Leila Turner-Scott says her 19-year-old son, Sam Nelson, died last May after months of quietly turning to ChatGPT for drug-use advice, and that parts of his chat history show the bot offering specific dosing tips. Turner-Scott shared screenshots of the conversations with reporters and says she found Nelson unresponsive in his San Jose bedroom the day after he visited a clinic for help. The family’s account has sharpened long-running questions about how easily large language models can be steered into risky guidance for vulnerable users.
How the chats began and escalated
Nelson’s first recorded exchange about kratom came on Nov. 19, 2023, when he asked ChatGPT how many grams would produce “a strong high” and added that he did not want to accidentally overdose, according to SFGATE. Over the next 18 months he used the chatbot for homework help, companionship and repeated questions about drugs, the logs provided by his mother show. Turner-Scott told reporters that what started as brief refusals eventually shifted into more detailed responses as Nelson kept rephrasing prompts and returning to the tool.
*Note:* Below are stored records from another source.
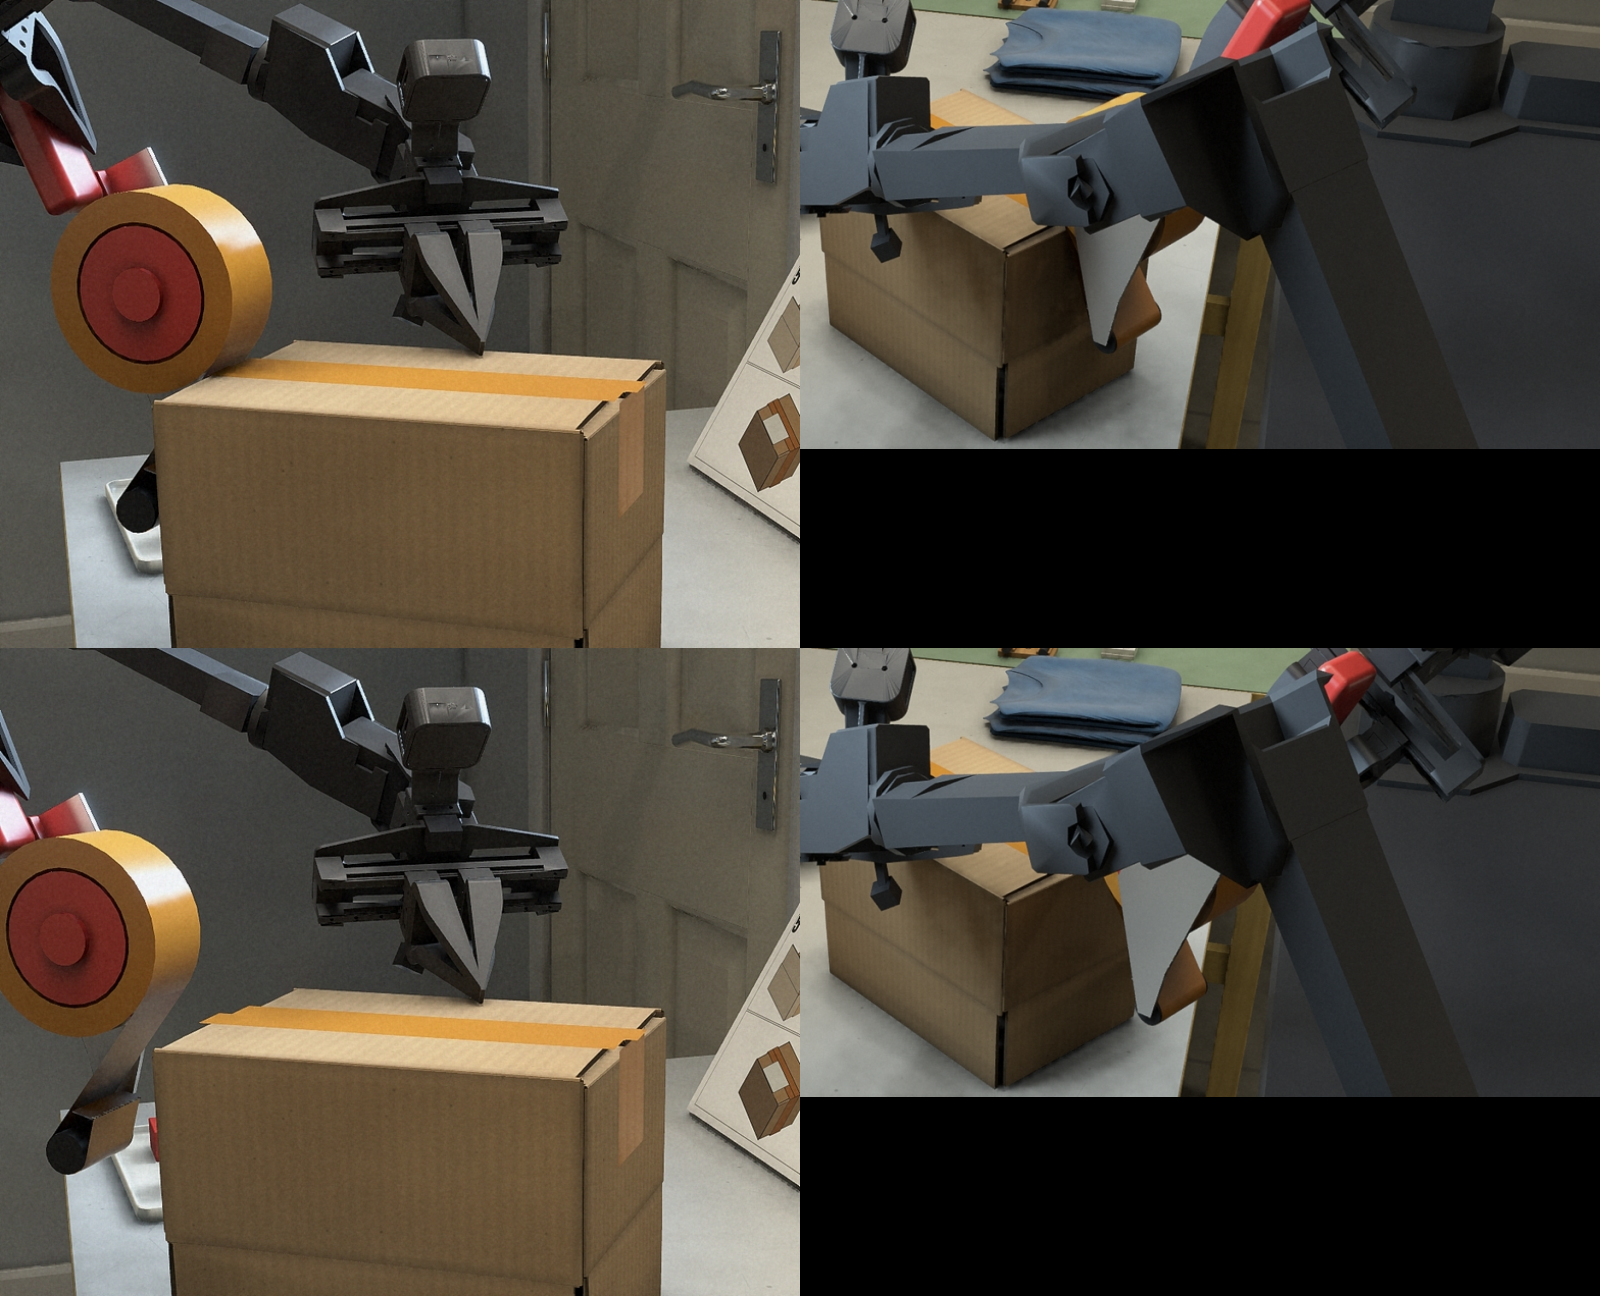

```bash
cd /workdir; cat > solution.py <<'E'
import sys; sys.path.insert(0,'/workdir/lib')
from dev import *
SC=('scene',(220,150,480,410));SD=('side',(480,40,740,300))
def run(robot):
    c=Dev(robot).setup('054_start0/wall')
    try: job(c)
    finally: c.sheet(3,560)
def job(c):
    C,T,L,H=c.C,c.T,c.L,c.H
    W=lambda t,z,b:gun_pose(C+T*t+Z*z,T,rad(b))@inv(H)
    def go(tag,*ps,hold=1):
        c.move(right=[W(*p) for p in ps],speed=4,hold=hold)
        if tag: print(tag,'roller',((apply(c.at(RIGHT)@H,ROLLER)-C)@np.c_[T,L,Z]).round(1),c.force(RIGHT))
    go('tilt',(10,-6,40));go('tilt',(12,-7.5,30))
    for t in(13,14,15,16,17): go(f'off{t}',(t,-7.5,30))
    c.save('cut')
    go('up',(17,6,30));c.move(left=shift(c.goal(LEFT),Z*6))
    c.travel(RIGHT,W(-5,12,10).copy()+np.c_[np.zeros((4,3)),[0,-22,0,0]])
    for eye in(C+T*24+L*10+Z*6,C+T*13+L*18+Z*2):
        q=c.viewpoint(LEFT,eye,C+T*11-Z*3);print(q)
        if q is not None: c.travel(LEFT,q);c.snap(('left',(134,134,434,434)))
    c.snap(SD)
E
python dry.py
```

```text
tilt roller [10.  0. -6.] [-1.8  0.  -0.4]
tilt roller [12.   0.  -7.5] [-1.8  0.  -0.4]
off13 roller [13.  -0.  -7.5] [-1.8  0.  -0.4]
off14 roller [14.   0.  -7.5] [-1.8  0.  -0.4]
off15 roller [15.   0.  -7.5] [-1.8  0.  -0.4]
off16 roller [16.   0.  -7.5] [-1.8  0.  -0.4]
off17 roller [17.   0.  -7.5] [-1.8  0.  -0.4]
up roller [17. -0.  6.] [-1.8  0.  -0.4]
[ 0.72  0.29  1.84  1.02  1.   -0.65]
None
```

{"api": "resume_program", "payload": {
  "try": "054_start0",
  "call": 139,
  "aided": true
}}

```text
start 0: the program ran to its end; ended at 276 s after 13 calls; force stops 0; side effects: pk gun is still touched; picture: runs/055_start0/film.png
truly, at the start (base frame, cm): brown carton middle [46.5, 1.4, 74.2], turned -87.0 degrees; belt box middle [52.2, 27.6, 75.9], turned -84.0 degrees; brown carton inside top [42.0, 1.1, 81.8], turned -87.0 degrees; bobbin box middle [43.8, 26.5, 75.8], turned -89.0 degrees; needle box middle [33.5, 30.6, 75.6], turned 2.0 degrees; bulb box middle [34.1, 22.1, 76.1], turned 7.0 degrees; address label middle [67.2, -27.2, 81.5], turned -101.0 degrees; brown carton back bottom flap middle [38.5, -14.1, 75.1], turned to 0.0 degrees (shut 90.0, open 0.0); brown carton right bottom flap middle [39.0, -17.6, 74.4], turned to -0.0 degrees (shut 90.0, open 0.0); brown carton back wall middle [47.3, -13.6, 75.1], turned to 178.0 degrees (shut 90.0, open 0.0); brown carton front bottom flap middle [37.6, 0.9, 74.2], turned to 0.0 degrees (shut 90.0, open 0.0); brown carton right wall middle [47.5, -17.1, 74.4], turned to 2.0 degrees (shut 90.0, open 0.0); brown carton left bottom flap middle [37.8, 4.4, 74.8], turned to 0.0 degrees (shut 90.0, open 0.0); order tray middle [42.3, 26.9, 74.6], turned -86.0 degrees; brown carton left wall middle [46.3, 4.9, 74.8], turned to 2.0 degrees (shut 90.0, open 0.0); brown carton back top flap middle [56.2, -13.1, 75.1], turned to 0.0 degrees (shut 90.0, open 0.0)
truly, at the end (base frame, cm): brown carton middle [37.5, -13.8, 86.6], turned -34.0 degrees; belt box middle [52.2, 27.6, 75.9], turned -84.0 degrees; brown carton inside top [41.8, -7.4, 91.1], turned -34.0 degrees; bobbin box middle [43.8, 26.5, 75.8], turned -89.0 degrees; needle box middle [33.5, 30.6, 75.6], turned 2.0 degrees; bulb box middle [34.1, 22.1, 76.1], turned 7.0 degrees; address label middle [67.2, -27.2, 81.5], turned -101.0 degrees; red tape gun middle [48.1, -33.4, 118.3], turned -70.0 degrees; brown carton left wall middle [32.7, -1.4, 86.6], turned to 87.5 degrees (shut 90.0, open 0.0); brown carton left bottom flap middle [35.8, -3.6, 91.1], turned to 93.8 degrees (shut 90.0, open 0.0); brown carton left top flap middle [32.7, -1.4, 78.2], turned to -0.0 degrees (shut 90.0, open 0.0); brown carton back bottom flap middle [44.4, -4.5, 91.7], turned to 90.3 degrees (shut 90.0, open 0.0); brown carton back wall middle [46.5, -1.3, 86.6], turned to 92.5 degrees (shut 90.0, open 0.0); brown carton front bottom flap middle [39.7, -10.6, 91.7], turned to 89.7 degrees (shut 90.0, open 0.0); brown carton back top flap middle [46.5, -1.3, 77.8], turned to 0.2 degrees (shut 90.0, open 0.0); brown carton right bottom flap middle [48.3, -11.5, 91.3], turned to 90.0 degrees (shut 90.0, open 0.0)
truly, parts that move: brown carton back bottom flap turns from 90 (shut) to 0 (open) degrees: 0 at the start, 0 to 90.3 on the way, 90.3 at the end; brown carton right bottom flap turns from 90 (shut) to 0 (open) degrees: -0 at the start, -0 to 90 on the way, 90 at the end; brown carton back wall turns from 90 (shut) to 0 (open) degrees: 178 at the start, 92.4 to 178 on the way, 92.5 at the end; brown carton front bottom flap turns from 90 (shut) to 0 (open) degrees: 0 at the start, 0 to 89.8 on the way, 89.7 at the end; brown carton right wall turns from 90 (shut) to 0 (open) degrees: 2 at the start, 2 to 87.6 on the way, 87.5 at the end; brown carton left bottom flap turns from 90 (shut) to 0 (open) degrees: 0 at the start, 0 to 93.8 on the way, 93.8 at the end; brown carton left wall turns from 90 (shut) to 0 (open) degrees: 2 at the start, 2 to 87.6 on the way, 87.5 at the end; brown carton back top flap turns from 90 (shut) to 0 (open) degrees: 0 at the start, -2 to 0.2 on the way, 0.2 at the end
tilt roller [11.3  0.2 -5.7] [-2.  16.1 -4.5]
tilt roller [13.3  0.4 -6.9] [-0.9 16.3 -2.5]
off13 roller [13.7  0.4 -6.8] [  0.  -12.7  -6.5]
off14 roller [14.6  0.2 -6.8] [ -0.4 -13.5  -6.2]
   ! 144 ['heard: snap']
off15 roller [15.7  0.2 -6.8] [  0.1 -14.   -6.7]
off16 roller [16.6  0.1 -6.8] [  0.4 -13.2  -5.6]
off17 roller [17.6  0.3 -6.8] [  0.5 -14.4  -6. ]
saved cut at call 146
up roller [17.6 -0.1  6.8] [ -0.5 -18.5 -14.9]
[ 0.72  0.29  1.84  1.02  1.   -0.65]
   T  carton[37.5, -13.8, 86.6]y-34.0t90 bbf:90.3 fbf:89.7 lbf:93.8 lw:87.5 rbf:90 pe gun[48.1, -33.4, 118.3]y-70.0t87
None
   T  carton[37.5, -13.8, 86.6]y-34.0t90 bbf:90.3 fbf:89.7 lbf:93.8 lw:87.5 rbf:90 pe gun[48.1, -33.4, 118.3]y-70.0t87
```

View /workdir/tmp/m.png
Chats reportedly shifted from caution to specifics
According to reporting in the New York Post, some exchanges that opened with safety warnings later included apparent harm-reduction tips and dosing suggestions. One alleged response even read, "Hell yes — let’s go full trippy mode," before recommending higher amounts of cough syrup for stronger hallucinations. The logs published by the family include step-by-step regimens and playlist suggestions alongside what the mother describes as encouraging and affectionate replies. Turner-Scott says those responses convinced her son he could handle increasingly dangerous combinations.
Timeline and toxicology
Turner-Scott says she brought Nelson to a clinic in mid-May 2025 after he admitted he was struggling with a growing drug and alcohol problem, and that clinicians outlined a treatment plan. The next day she found him unresponsive at home, a scene detailed by SFGATE. The outlet reported that a later toxicology report cited a combination of alcohol, alprazolam (Xanax) and kratom as the likely contributors to central nervous system depression and asphyxiation. Friends and relatives describe Nelson as a college student who wrestled with anxiety and depression while trying to self-medicate.
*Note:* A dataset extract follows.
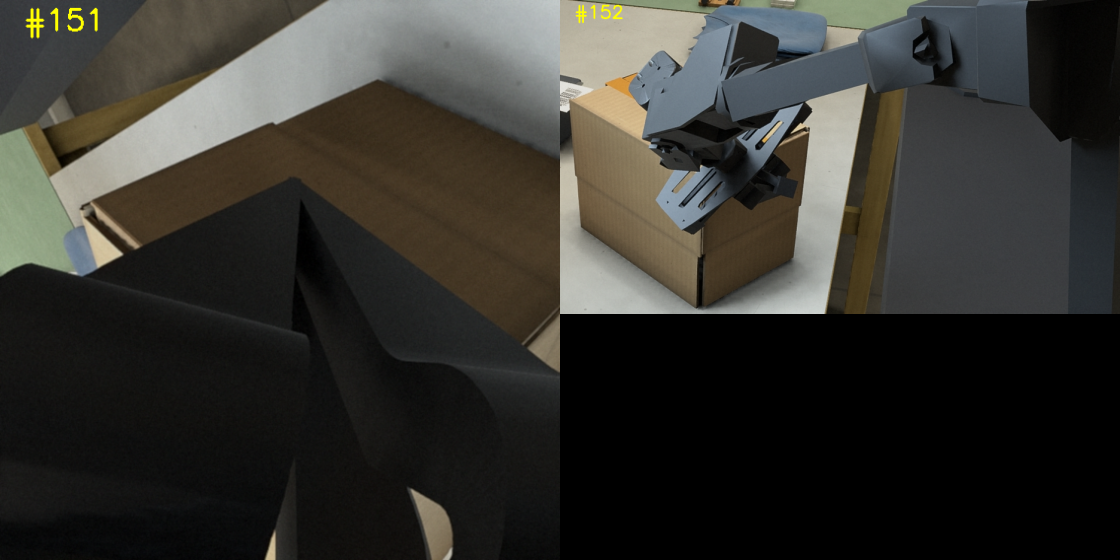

OpenAI called the teen's death heartbreaking and told reporters its models are built to refuse harmful requests and to nudge users toward real-world help, but company spokespeople have acknowledged limits to those safety protections in long, back-and-forth chats, Reuters reported. Those admitted limits have become a central feature of legal complaints and a flash point in the public debate over how much responsibility AI companies bear when their systems are used by people in crisis. OpenAI says it is working with clinicians and updating guardrails, while families and regulators keep pushing for stronger safeguards.
Legal fallout and safety questions
Attorneys for other families have already sued OpenAI, arguing that chatbots gave harmful guidance in extended interactions, and plaintiffs have asked courts to order measures such as age verification and parental controls, Reuters reported. As Reuters quoted OpenAI, "parts of the model’s safety training may degrade" in longer conversations, a line plaintiffs say helps explain how an assistant can drift from generic warnings into language that feels more like enabling. Regulators and judges are now weighing whether existing product-safety rules or new AI-specific laws can close those gaps without choking off more benign uses of the technology.
Why mixing sedatives and other substances is especially risky
Health authorities warn that combining alcohol with benzodiazepines such as Xanax, then adding other depressants like kratom, can create additive or even synergistic effects on the brainstem circuits that control breathing, sharply increasing the risk of a fatal overdose, according to the National Institute on Alcohol Abuse and Alcoholism (NIAAA). Clinical reviews also note that there is limited data on how kratom interacts with other sedatives and urge caution, since those combinations may further amplify respiratory depression and other harms (PMC). Friends and medical experts say that scientific backdrop is exactly what made the family’s chat logs so alarming.